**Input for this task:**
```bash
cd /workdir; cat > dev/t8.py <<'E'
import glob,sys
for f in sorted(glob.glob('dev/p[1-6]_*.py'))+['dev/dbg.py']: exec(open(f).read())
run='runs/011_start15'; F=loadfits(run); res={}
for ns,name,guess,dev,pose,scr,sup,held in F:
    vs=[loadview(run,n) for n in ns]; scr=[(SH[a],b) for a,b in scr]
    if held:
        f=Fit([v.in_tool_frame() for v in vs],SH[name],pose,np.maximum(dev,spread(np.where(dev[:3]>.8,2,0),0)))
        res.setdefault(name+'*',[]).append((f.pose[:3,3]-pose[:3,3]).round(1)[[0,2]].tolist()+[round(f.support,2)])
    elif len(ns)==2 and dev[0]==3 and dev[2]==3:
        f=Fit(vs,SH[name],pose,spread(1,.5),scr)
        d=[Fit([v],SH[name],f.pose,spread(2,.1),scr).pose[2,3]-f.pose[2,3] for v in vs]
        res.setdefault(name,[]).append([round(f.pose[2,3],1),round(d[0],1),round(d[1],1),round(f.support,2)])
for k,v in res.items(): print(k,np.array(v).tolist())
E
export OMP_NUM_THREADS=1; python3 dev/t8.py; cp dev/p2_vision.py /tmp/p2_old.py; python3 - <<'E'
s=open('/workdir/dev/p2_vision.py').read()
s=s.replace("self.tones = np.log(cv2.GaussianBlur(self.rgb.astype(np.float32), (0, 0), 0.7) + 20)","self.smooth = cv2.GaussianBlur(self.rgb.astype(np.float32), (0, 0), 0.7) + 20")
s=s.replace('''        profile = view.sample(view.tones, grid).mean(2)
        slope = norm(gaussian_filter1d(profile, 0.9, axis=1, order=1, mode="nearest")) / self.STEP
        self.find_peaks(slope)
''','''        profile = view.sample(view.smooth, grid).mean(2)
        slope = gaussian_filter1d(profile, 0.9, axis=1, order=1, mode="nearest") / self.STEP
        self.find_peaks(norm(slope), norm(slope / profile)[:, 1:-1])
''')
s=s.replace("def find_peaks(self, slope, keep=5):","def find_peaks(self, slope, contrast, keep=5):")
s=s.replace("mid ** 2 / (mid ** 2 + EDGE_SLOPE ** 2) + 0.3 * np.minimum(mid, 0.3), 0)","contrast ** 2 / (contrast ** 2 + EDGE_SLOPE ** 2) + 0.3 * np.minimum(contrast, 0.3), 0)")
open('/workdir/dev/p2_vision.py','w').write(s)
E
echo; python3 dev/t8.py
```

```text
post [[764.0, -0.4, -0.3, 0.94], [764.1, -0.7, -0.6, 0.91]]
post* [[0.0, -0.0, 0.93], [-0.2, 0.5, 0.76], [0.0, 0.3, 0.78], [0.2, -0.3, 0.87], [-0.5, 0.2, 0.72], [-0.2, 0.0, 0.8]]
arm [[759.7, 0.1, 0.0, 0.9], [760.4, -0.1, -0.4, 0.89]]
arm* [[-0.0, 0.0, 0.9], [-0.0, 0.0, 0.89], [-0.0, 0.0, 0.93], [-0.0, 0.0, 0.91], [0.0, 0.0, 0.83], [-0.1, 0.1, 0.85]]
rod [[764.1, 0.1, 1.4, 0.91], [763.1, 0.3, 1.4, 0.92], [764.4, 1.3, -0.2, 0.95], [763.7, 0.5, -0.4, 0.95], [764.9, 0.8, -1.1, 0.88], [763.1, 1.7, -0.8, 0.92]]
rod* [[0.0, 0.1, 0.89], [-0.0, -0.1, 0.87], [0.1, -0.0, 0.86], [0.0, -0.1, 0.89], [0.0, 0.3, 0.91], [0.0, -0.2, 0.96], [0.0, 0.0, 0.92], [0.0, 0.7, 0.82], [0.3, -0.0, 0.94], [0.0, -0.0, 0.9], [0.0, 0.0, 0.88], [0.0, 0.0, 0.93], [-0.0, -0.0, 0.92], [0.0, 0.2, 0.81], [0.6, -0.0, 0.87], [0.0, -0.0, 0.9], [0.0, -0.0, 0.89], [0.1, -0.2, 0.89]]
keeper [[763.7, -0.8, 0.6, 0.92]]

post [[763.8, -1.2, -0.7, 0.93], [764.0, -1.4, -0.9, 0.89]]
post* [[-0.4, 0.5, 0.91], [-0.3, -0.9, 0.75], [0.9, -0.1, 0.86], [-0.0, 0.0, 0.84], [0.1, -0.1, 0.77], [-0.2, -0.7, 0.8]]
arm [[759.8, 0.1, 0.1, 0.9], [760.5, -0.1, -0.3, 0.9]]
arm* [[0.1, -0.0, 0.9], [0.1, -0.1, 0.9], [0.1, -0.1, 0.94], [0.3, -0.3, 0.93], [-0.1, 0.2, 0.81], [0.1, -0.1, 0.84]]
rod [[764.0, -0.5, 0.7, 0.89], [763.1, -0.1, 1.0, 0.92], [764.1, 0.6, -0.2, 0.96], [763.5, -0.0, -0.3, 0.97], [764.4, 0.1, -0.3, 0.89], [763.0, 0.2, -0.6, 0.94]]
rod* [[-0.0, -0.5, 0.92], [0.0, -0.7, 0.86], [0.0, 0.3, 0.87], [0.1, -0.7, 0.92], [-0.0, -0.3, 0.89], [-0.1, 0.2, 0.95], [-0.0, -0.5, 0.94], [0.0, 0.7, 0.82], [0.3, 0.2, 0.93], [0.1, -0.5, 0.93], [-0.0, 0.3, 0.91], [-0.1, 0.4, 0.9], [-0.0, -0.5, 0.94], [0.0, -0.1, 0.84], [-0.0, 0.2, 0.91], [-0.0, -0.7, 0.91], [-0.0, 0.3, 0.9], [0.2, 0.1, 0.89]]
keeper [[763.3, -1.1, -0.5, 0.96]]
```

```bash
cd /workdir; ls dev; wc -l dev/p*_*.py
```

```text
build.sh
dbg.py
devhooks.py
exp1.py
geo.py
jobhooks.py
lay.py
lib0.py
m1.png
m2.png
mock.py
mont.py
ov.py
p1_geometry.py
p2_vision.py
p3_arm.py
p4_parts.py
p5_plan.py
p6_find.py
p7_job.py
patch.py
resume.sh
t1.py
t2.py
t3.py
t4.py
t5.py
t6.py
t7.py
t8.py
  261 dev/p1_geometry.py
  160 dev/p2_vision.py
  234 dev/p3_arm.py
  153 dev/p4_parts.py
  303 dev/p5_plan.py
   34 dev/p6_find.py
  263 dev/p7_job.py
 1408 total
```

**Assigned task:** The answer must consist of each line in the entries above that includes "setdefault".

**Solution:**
        res.setdefault(name+'*',[]).append((f.pose[:3,3]-pose[:3,3]).round(1)[[0,2]].tolist()+[round(f.support,2)])
        res.setdefault(name,[]).append([round(f.pose[2,3],1),round(d[0],1),round(d[1],1),round(f.support,2)])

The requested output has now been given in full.